Citation: Salma M AlDallal. (2023). Renal Manifestations in Patients with Sickle Cell Disorder. J Clinical Research Notes, 4(3); DOI:10.31579/2690-8816/107
Copyright: © 2023, Salma M AlDallal. This is an open access article distributed under the Creative Commons Attribution License, which permits unrestricted use, distribution, and reproduction in any medium, provided the original work is properly cited.

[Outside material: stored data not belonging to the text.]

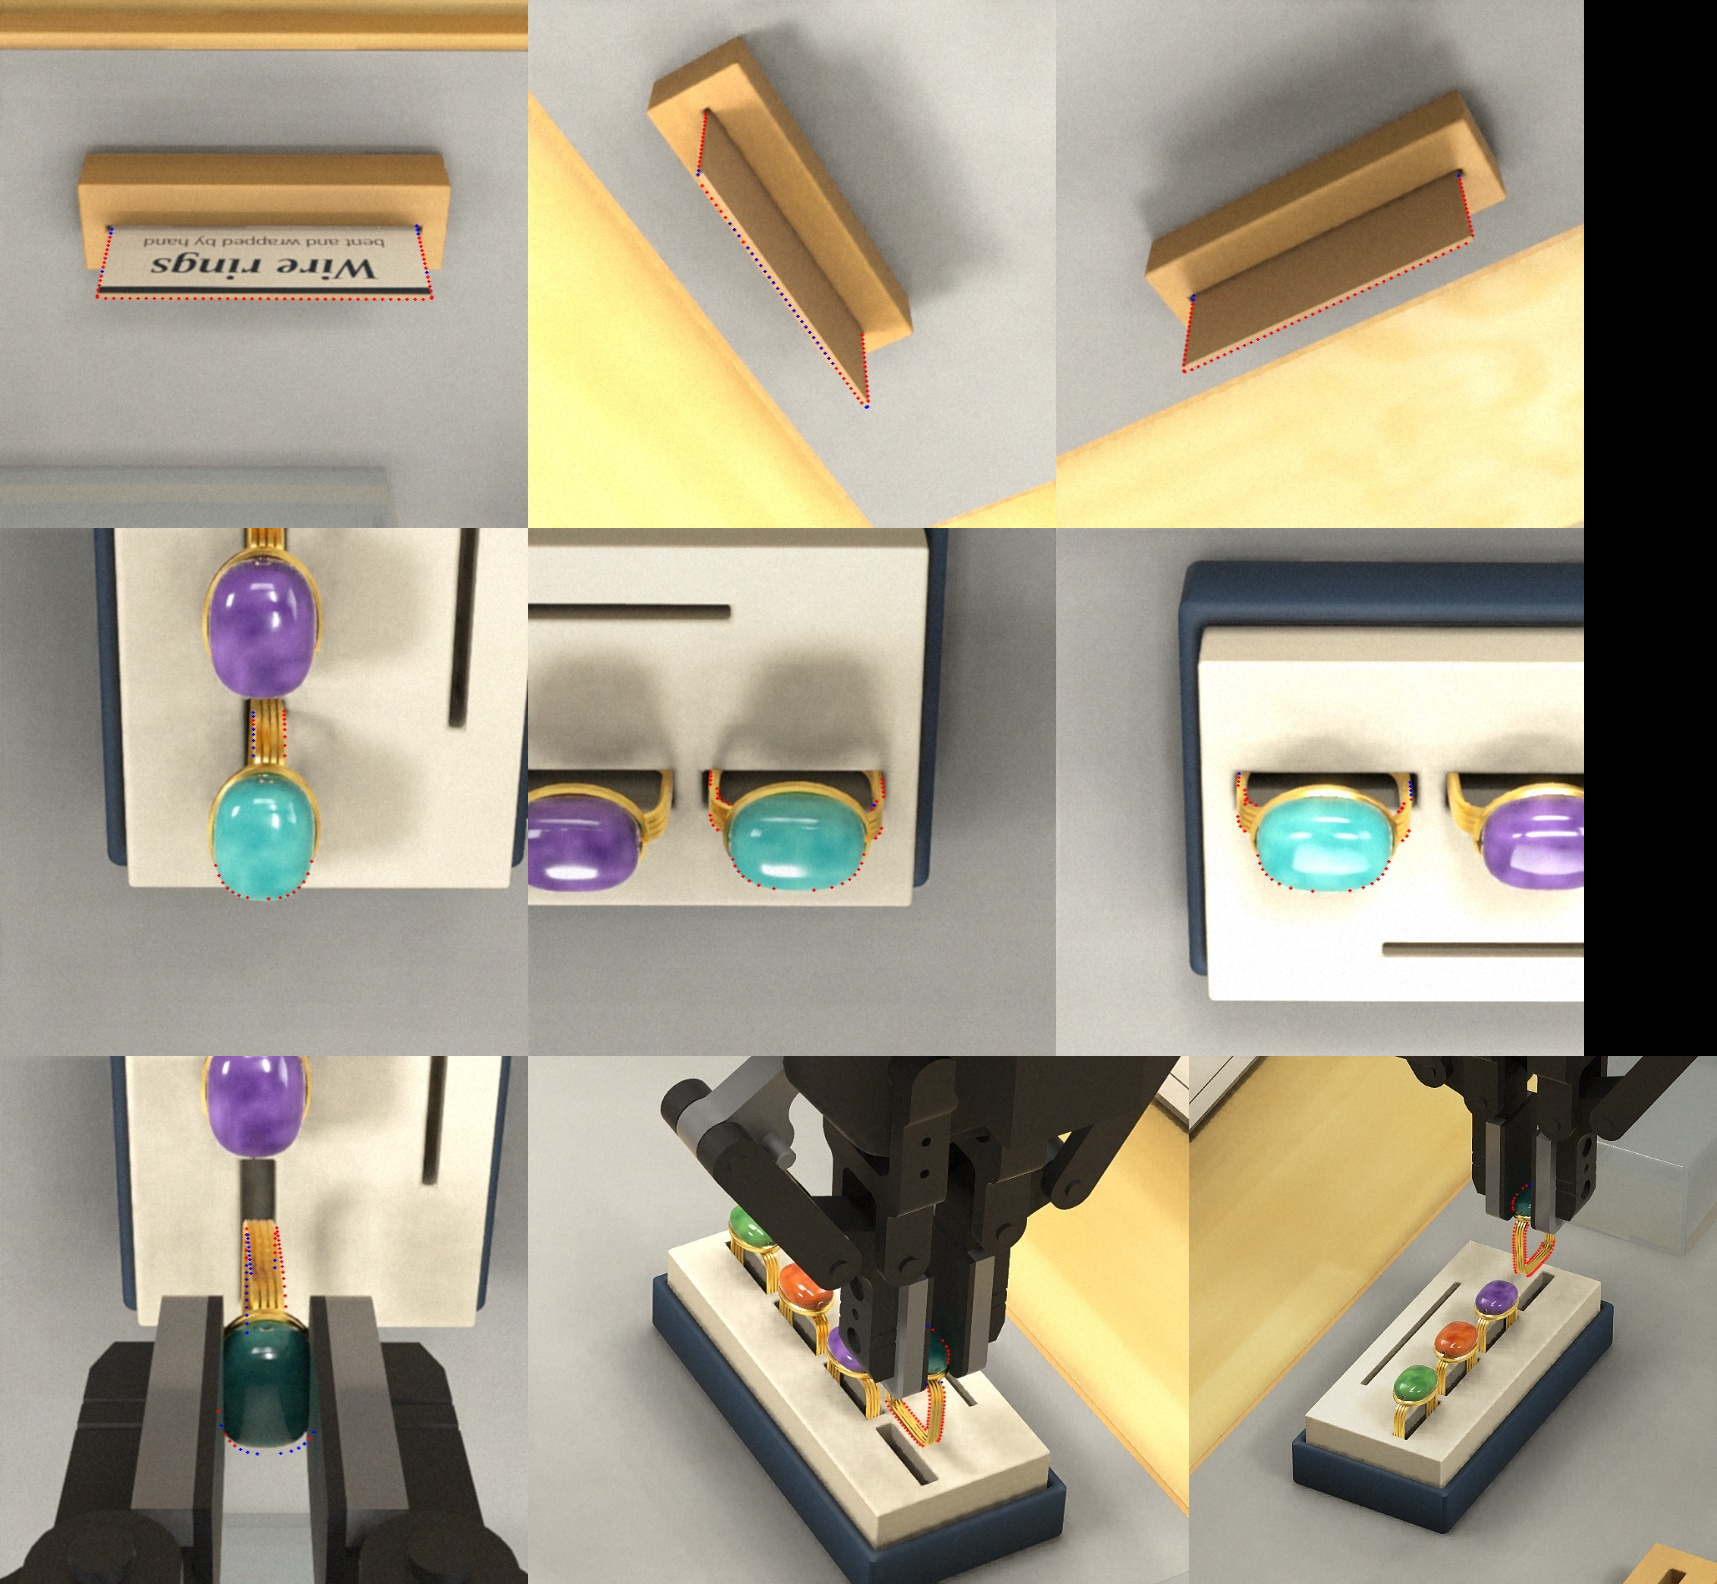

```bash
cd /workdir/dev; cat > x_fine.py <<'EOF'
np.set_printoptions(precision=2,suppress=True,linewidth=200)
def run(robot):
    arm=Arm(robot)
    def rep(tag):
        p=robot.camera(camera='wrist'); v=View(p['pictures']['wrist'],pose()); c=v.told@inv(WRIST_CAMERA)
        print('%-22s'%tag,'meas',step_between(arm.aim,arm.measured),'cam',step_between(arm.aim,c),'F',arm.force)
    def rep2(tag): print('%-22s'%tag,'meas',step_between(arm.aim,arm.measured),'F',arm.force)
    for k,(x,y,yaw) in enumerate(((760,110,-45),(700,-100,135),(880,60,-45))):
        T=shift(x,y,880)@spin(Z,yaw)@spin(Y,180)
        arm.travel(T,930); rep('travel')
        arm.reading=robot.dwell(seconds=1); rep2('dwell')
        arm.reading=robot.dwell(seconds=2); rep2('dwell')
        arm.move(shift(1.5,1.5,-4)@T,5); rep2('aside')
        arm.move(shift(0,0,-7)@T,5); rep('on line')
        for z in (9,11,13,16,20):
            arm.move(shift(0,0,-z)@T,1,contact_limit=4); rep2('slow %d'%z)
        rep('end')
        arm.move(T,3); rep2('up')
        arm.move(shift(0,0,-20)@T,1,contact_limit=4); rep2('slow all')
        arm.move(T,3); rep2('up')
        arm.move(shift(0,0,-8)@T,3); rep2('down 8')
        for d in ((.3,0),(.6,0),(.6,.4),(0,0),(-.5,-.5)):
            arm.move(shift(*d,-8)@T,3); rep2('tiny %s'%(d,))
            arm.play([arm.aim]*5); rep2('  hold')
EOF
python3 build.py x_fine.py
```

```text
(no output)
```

Received: 23 February 2023 | Accepted: 11 March 2023 | Published: 22 March 2023
Keywords: kidney papillary necrosis; proteinuria; kidney failure; renal insufficiency; anemia; biomarkers; SCN; SCD; renal medulla
In recent years, sickle cell nephropathy (SCN) has gained recognition for its distinct symptoms, prognoses, and risk factors. It is identified by sickled erythrocytes in the renal medullary arteries leading to a range of renal consequences. In addition to proteinuria associated with glomerular damage, renal papillary necrosis, distal nephron failure, and renal acidification defect, SCN also involves other renal symptoms that can progress to end-stage renal disease. Age is one of the determining factors in the development of proteinuria in sickle cell disease (SCD), which begins as microalbuminuria in adolescence and escalates to macroalbuminuria. Chronic kidney disease develops due to interactions between various processes involving the tubular, vascular, interstitial, and glomerular compartments of the kidney in some SCD patients who experience proteinuria. Early detection of the disease by non-invasive kidney damage biomarkers and incorporating them into clinical practice will enable understanding the syndrome’s underlying mechanisms. It will help create more efficient procedures for preventive and therapeutic approaches to SCD management.
Sickle cell nephropathy (SCN) describes various sickle cell diseases (SCD) accompanied by renal symptoms. Kidney disease is among the most prevalent and dangerous consequences of SCD. The latent manifestation of SCN since infancy is responsible for mortality in adults [1,2]. SCN is characterized by sickled erythrocytes in the renal medulla, which causes reduced medullary blood flow, microinfarcts, ischemia, and papillary necrosis in the kidneys. Disturbances in tubular and glomerular function brought on by these pathologic alterations impact the control of blood pressure and the metabolism of water and electrolytes [3].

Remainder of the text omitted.